Несмотря на то, что не все узорные ставни в будынке были открыты, на дворе уже кипела полная жизнь: высокий журавель у колодца скрипел беспрестанно и резко, то подымаясь, то опускаясь над срубом; у корыта толпились лошади и скот; дивчата шныряли из погреба в кухню и из кухни в комору. Смуглый молодой козак с черными как смоль волосами гонял на корде коня. В воздухе стоял бодрый гам, пересыпаемый легкими утренними перебранками баб.
К воротам подъехал какой–то верховой и, войдя без коня во двор, начал шушукаться с одной из молодычек. Молодычка побежала и вскоре вызвала к нему за ворота молоденькую служанку с лукавым, плутоватым лицом. По ее кокетливому шляхетскому костюму ее можно было бы признать за настоящую панну, только манеры выдавали ее.

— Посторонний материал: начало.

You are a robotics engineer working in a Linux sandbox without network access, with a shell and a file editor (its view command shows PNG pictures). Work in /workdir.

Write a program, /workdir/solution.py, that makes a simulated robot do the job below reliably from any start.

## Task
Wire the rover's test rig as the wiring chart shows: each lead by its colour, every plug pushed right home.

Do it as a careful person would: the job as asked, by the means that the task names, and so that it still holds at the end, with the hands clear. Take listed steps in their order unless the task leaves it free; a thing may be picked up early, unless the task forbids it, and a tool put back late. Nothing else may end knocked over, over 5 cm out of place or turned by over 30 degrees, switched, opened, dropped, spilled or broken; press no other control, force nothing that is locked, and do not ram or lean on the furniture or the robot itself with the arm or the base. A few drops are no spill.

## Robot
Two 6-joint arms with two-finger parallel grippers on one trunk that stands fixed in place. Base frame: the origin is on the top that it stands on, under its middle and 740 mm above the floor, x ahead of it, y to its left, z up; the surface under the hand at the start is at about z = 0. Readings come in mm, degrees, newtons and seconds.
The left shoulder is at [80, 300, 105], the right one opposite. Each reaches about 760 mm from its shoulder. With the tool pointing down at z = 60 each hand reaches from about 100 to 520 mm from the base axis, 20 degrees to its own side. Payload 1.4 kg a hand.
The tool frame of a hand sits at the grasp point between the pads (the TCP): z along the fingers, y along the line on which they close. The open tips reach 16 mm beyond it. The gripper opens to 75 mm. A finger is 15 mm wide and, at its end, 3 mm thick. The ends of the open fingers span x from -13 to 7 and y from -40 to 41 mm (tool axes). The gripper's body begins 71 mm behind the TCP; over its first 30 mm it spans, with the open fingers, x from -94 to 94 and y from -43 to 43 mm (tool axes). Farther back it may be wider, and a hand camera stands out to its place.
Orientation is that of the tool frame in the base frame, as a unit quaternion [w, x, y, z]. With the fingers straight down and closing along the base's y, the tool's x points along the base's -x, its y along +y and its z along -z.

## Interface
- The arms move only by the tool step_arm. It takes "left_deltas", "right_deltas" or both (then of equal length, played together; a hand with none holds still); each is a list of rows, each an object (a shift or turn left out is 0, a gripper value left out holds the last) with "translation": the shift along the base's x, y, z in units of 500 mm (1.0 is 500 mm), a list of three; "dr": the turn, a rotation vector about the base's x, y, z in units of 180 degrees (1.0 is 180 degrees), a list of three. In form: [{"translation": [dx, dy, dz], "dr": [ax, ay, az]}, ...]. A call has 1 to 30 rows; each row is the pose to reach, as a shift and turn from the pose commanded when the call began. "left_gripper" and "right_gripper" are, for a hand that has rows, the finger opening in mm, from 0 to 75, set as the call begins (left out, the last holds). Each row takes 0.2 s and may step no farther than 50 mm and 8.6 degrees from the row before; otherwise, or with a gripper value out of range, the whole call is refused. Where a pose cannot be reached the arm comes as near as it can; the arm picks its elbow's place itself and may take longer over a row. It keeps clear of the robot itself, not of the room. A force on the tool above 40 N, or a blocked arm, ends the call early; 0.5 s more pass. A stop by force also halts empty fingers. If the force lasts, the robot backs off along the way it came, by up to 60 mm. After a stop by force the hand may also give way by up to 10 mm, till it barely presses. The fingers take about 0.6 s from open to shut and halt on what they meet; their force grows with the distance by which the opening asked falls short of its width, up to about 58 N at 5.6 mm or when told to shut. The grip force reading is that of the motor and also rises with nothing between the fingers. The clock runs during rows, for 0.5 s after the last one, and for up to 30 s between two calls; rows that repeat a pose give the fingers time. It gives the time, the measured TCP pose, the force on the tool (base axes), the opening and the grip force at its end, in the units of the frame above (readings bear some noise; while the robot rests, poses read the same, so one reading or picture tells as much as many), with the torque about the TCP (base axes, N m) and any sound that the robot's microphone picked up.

Приезжий переговорил о чем–то с служницей тихо и торопливо и, получив от нее несколько таких же торопливых ответов, сунул ей в руки какую–то бумагу и сверток и быстро вскочил на коня.
В большой светлице будынка сидели, придвинувшись поближе к окну, две молоденькие девушки; в руках у них были рушныки, на которых они вышивали тонкие, прозрачные мережки. Но казалось, работа не очень–то занимала дивчат, так как они то и дело складывали ее на коленях и принимались серьезно и с тревогой болтать о чем–то полушепотом, посматривая на входную дверь. На вид им нельзя было дать более шестнадцати–семнадцати лет. Одна из них, которая казалась немного моложе, была чрезвычайно нежна и тонка. Светло–русые пушистые волосы ее были сплетены в длинную косу; тонкие черты лица имели в себе что–то панское, и все личико ее, хотя и бледное, было чрезвычайно привлекательно. Другая же смотрела настоящею степною красавицей. Черные волосы ее рассыпались непослушными завитками надо лбом и спускались тяжелою косой по спине; на смуглом личике пробивался густой румянец; тонкие, словно выведенные шнурком, брови так и впились над большими карими глазами, и задумчивыми, и ласковыми, и игривыми, а при каждой улыбке из–за ярких губ дивчыны выглядывали два ряда зубов, таких мелких и блестящих, словно зубы молодого мышонка.